Ivanov, Margolis and Meakin (2001) give an entirely new approach to the word problem for one-relation monoids via the theory of inverse monoid presentations. The study of algorithmic problems in inverse semigroups goes back to work of Scheiblich (1973) and Munn (1974) who showed how one can use birooted edge-labelled trees (Munn trees) to represent elements of the free inverse monoid. This work was extended by Stephen who used Schutzenberger graphs to study presentations of inverse semigroups. Utilising Adyan (1987), Ivanov, Margolis and Meakin (2001) made the crucial and fundamental observation that a positive solution to the word problem for one-relator special inverse monoid presentations ${\rm Inv} \langle A \; | \; w=1 \rangle$ would imply a positive solution to the word problem for one-relation monoids $\mathrm{Mon}\langle A \:|\: u=v \rangle$. This important result translates the question of decidability of the word problem for arbitrary one-relation monoids into the the realm of inverse monoids---a key step, since inverse monoids are a class that lie closer to groups than arbitrary monoids, and for groups the word problem has been solved. The word problem for one-relator special inverse monoids has been solved in some particular cases, including the case that $w$ is an idempotent.

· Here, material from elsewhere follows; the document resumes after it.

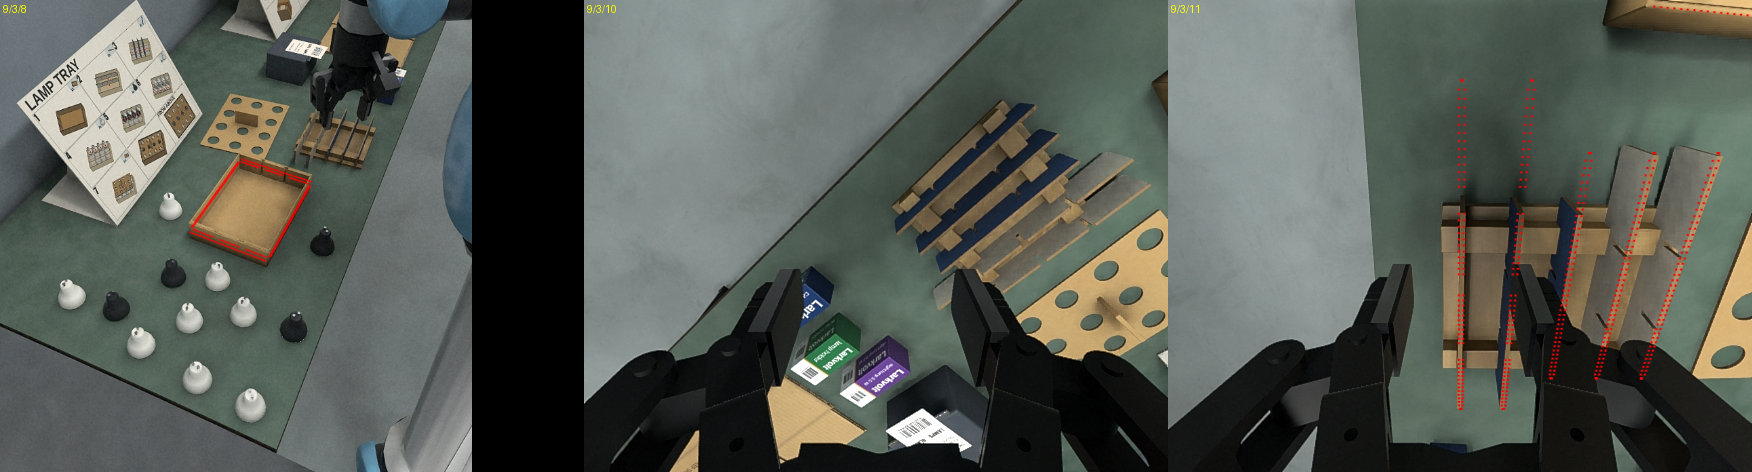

While Reidemeister-Schreier-rewriting methods are of fundamental importance in the Magnus break-down procedure described above, no attempt has yet been made to use semigroup-theoretic -rewriting methods to investigate the corresponding problems for monoids and inverse monoids. A central theme of the current research project will be to use Reidemeister-Schreier-rewriting methods, and string rewriting systems, to carry out a comprehensive investigation of the class of special inverse monoids with the ultimate aim of making further progress towards the question of decidability of the word problem for one-relation monoids.
Various aspect of one-relation monoids, and inverse monids, will be investigated in the project. Including:
I) Subgroups of special inverse monoids
Developing RS-rewriting methods to study the units (right units, and other maximal subgroups) of special inverse monoids.
II) Rewriting systems and the word problem
To develop a theory of convergent rewriting systems which operate on Munn trees, and apply it to relate decidability of the word problem of the special inverse monoid $M$ and its group of units $G$.
III) Directed geometry
Investigate the directed geometry of the one-relation left-cancellative monoids, and the directed geometry of the Schutzenberger graphs, and groups, of special one-relator inverse monoids.
IV) Homological finiteness properties
Investiage the question of whether every one-relation monoid admits a presentation by a finite complete rewriting system, and closely related to this the question of whether every such monoid is of homological type left- and right-FP infinity?
The project involes extensive collaboration with researchers both from the UK and from universities in Portugal, Serbia and the USA. We will organise a workshop midway through the project, centred around its main themes, which will bring together leading experts from a diverse range of topics in algebra, logic and theoretical computer science.